The United States has a clear interest in the proliferation of successful Hispanic entrepreneurs, who could generate wealth and jobs at home by tapping opportunities in Latin America’s fast-growing economies. This, in turn, would help advance the development in their countries of origin that is needed to help stem emigration in the first place.
From the Latin American standpoint, the 50 million-strong Hispanic community in the United States represents an enormous and growing potential market. At $1.3 trillion a year, the purchasing power of Latinos in the U.S. is greater than the GDP of every Latin American country but Brazil.
To foster more Brightstars, governments should work with private enterprise to favor the emergence of dynamic commercial ties across borders. In this case, the Small Business Administration could enter into a partnership with the Inter-American Development Bank, a Washington-based multilateral lender with a strong presence and deep roots in every country between the Rio Grande and the Straits of Magellan.
Working with chambers of commerce in U.S. cities and states where most Hispanic-owned companies are located, the SBA and the IDB can provide valuable information and leads about potential deals in Latin America, connecting businesses in this country with new markets in a region whose middle class could double to 500 million people over the next two decades.

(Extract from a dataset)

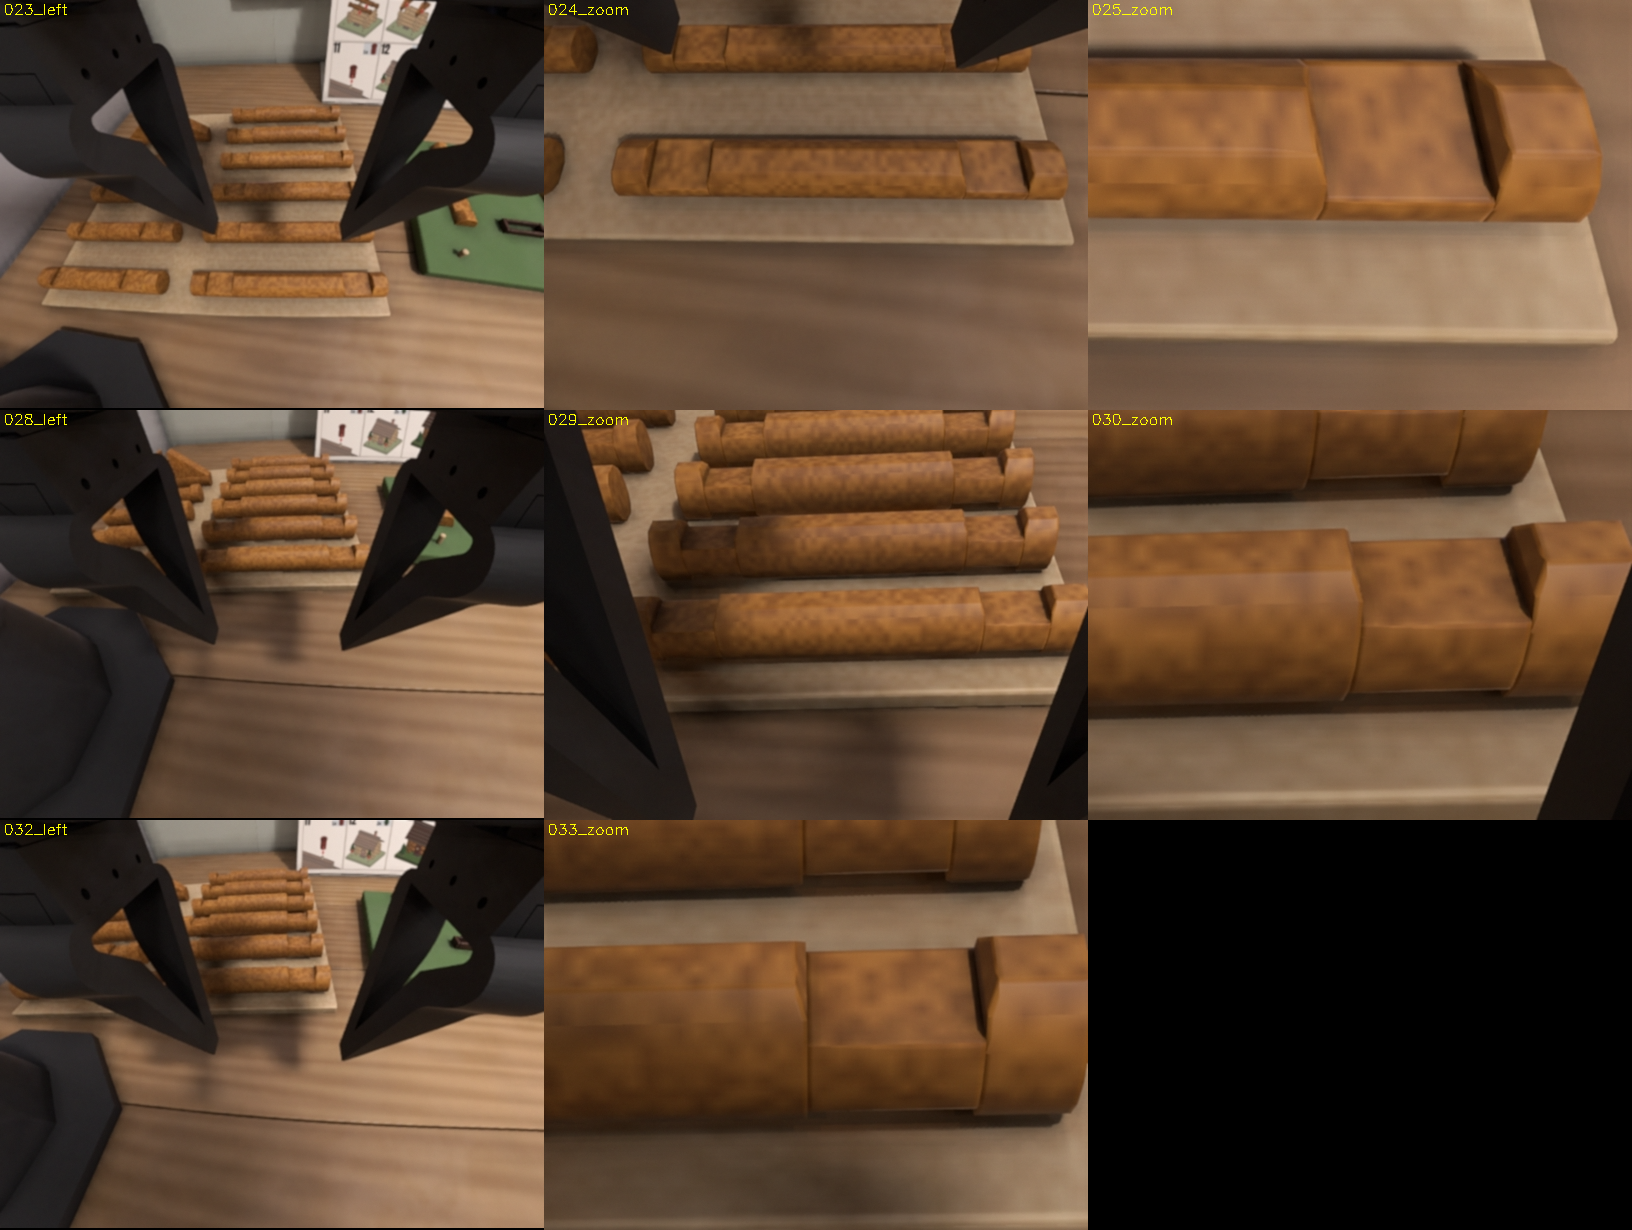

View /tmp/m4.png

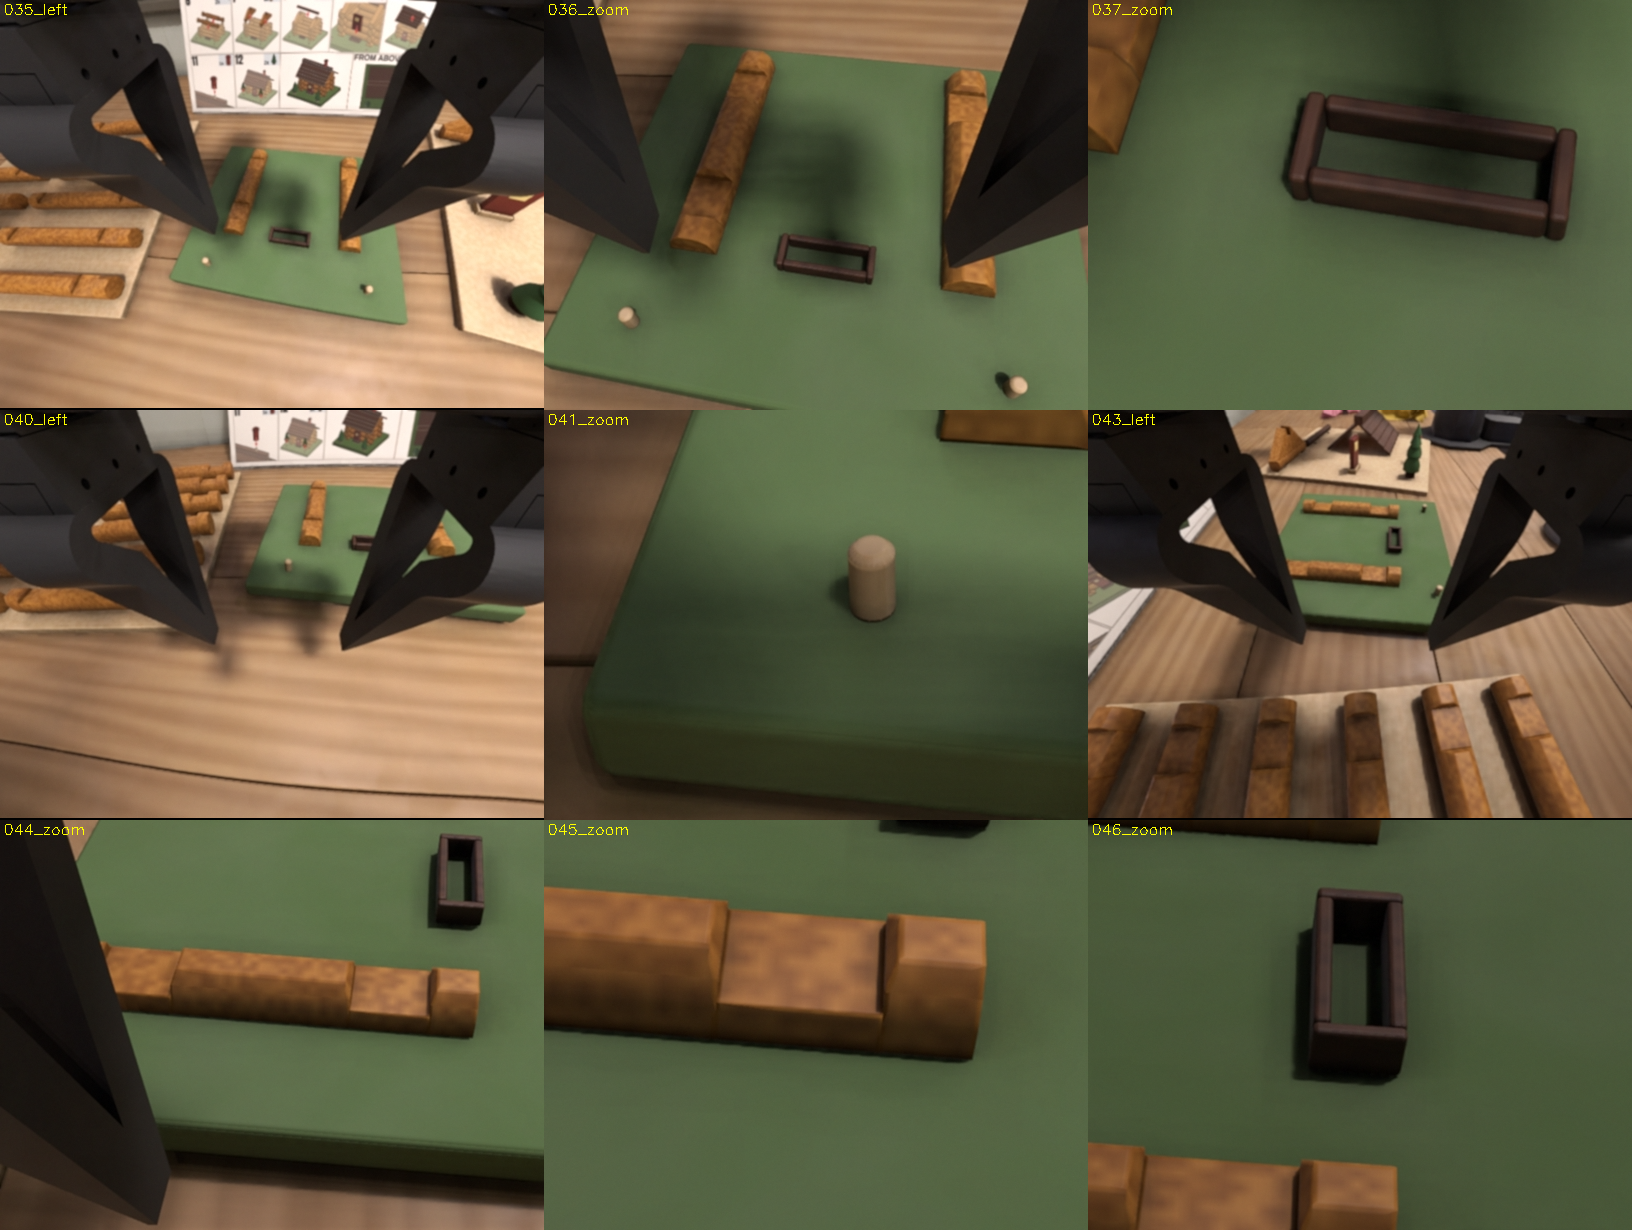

Backed by financing from other federal agencies such as the Overseas Private Investment Corp. and the Export-Import Bank, Hispanic entrepreneurs could gain a firm foothold in Latin America, where rising aspirations encompass everything from improved housing to entertainment.
The IDB, in turn, can provide technical assistance and financing for enterprises in the region to deepen their integration with companies owned by Hispanics in the U.S.
Trade missions, investment conferences, and new forums for networking can also help business people make productive contacts. The IDB regularly organizes a business fair that brings Latin American food-and-drink producers in contact with potential distributors. Hispanic-owned businesses could become leaders in the so-called nostalgia trade, supplying U.S. Hispanics with the products they most miss from their ancestral lands.
Latin America has learned from its past and stands poised to seize this promising moment. The U.S. can share in our bonanza. Hispanic-owned businesses could play a key role if they look toward their own roots. Their success would benefit everyone, on both sides of the hemisphere.
Luis Alberto Moreno is president of the Inter-American Development Bank.